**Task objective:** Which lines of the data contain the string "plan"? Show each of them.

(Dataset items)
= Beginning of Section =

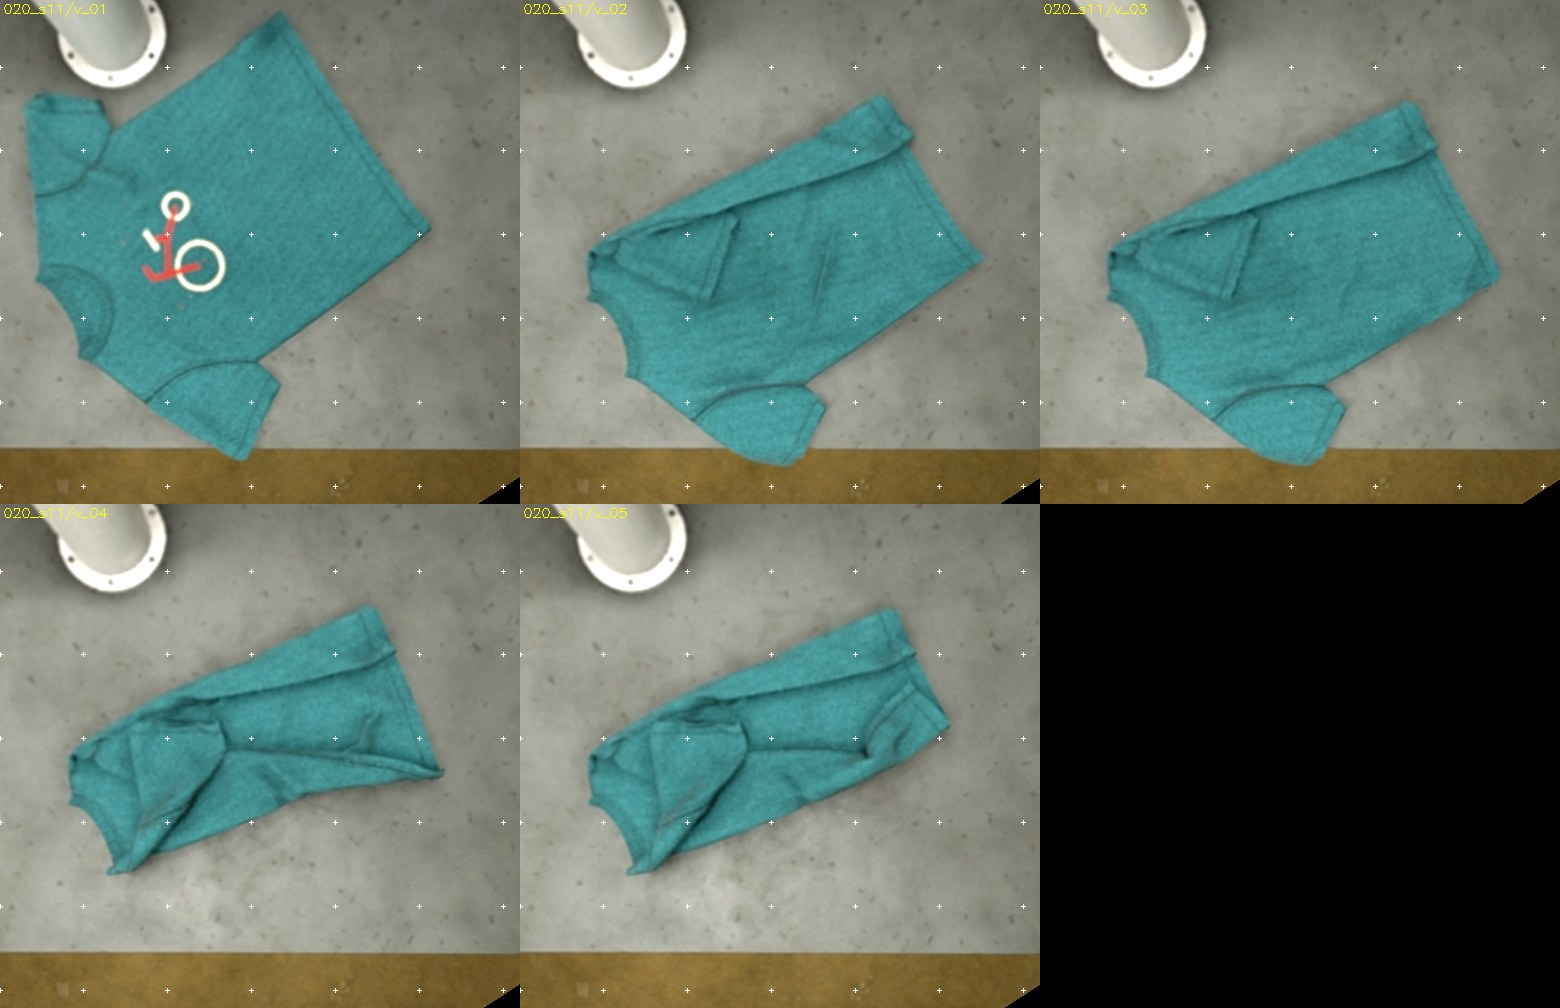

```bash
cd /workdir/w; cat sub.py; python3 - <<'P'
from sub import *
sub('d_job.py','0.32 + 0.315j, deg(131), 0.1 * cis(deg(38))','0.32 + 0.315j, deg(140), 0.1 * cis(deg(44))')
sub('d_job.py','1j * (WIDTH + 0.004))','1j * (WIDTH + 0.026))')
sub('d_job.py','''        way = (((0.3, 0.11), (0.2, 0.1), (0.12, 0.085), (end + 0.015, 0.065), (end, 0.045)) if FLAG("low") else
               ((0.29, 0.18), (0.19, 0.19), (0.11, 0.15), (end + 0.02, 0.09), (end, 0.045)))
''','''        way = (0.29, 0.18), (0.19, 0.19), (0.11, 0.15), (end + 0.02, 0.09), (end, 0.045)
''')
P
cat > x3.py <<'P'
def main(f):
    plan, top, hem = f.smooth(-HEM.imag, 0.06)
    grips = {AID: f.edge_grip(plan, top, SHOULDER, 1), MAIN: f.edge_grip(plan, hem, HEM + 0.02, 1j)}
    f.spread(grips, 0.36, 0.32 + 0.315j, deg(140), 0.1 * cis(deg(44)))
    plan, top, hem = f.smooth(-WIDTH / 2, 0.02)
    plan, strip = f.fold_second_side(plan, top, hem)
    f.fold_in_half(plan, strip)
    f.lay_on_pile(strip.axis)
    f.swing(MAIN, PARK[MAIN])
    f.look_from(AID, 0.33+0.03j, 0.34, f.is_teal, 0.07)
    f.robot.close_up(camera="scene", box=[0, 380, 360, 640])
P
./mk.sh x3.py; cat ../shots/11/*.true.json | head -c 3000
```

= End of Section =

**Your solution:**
    plan, top, hem = f.smooth(-HEM.imag, 0.06)
    grips = {AID: f.edge_grip(plan, top, SHOULDER, 1), MAIN: f.edge_grip(plan, hem, HEM + 0.02, 1j)}
    plan, top, hem = f.smooth(-WIDTH / 2, 0.02)
    plan, strip = f.fold_second_side(plan, top, hem)
    f.fold_in_half(plan, strip)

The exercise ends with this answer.